SÃO PAULO – O promotor do GP do Brasil, Tamas Rohonyi, diz não haver risco de a prova de Interlagos sair do calendário da Fórmula 1. Assegura que o contrato com validade até 2020 será honrado. Porém, há um desafio e tanto que precisará ser superado: a viabilização financeira da corrida. Este ano, foi registrado prejuízo de US$ 30 milhões (cerca de R$ 101 milhões) como revelou o jornal ‘O Estado de S.Paulo’ na edição de sábado. Há contas a pagar para 2017, mas não se sabe ainda de onde virá o dinheiro.

O GP do Brasil aparece no calendário divulgado pela FIA para 2017 como não confirmado. Isso significa que há pendências, atuais e relacionadas ao evento futuro. São questões financeiras. E a crise dificulta o fechamento das contas. Este ano, por exemplo, uma das áreas em que tradicionalmente vários apoiadores do GP instalavam seus ‘hospitality centers’ estava praticamente vazio.

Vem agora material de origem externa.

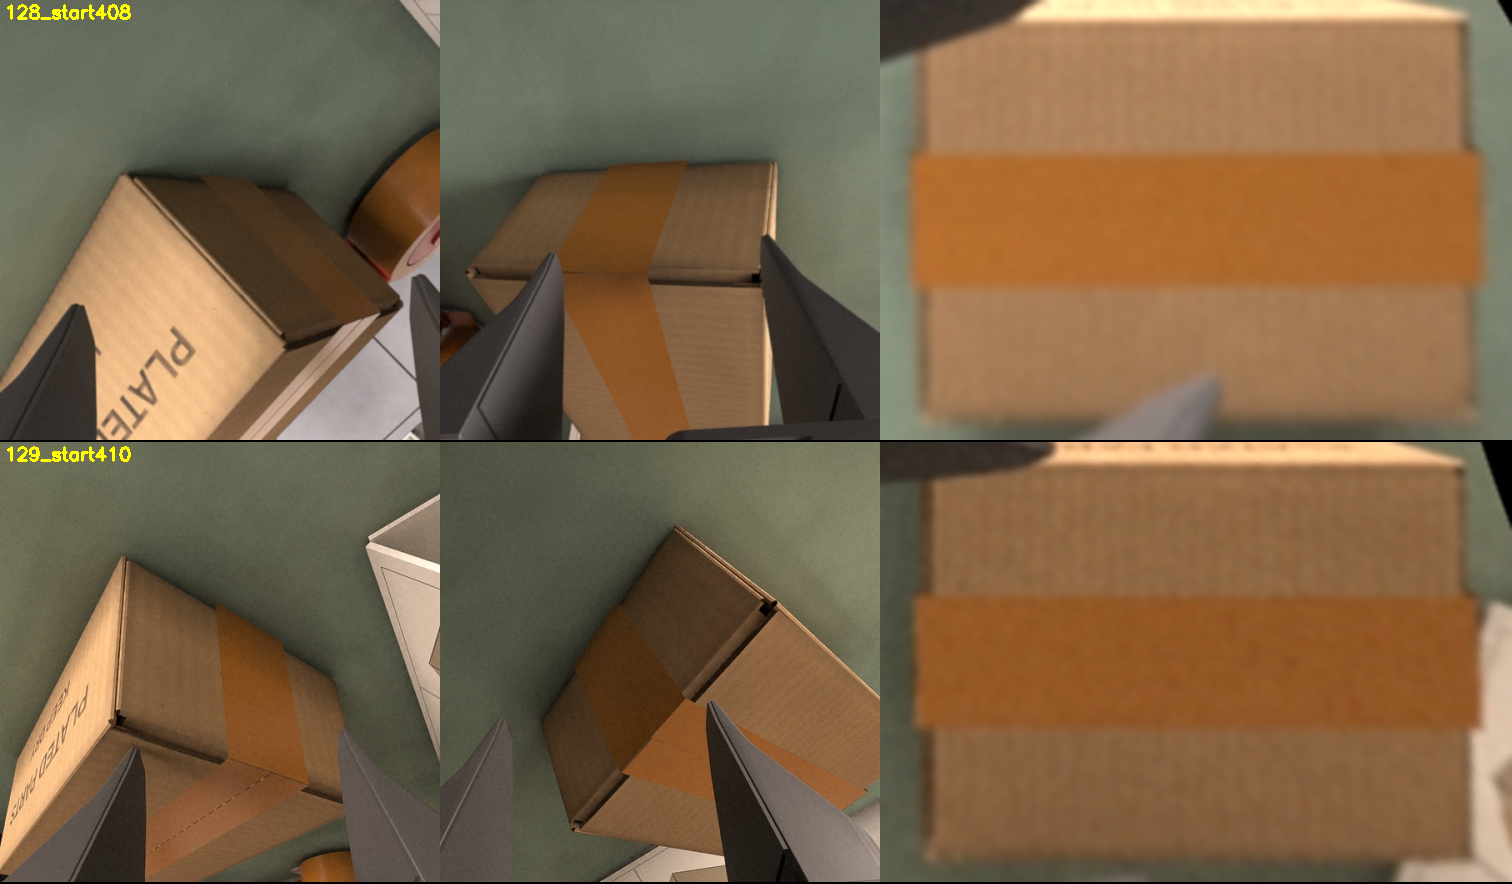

O custo para realizar a Fórmula 1 é salgado. Só a taxa do promotor, paga anualmente à FOM (Fórmula One Management, administradora da F-1) é de US$ 24 milhões (cerca de R$ 81,3 milhões). A operacionalização do GP – gastos com equipamentos, tecnologia, treinamento de pessoal, contratação de serviços na área de limpeza e segurança, entre muitas outras demandas – consome por baixo mais R$ 40 milhões. Os custos da Prefeitura com itens como grades de segurança, pintura e manutenção do autódromo são estimados em US$ 7 milhões por ano (R$ 23,8 milhões) – esse gasto não entra na conta da reforma iniciada em 2014.

Há fatores a favor de Interlagos. Várias empresas multinacionais que investem na Fórmula 1 têm interesse mercadológico no País. Bernie Ecclestone, o todo-poderoso chefão da FOM, é um defensor do GP. E a renovação do contrato da prova até 2020 foi condicionada às reformas no autódromo, com custo estimado de R$ 160 milhões, para melhorar sobretudo a infraestrutura. São Paulo tem cumprido a sua parte neste acordo.

O paddock foi quase totalmente modificado e este ano, entre outras obras, foram melhorados o edifício de apoio e o centro operacional (a antiga torre foi demolida). Para 2017, está programada a cobertura total do paddock, na terceira e última fase da reforma.

Ecclestone está mesmo preocupado com o futuro de Interlagos. Na última quarta-feira foi a Brasília para um encontro de 30 minutos com o presidente Michel Temer. Boa parte da conversa foi sobre a continuidade do GP. Bernie falou da necessidade das garantias financeiras. O presidente ressaltou que o País tem grande interesse na corrida.

Otimismo

Rohonyi aposta no interesse das empresas estrangeiras e na tradição, uma vez que a prova ocorre há 45 anos, como trunfos. “Eu acho que é uma das corridas-chave por vários motivos. Todos os grandes patrocinadores das equipes têm grandes interesses comerciais no Brasil e para essas companhias hoje a presença da Fórmula 1 é de vital importância”, disse. Ele também invoca o fato de o GP ser uma das “provas clássicas” da categoria.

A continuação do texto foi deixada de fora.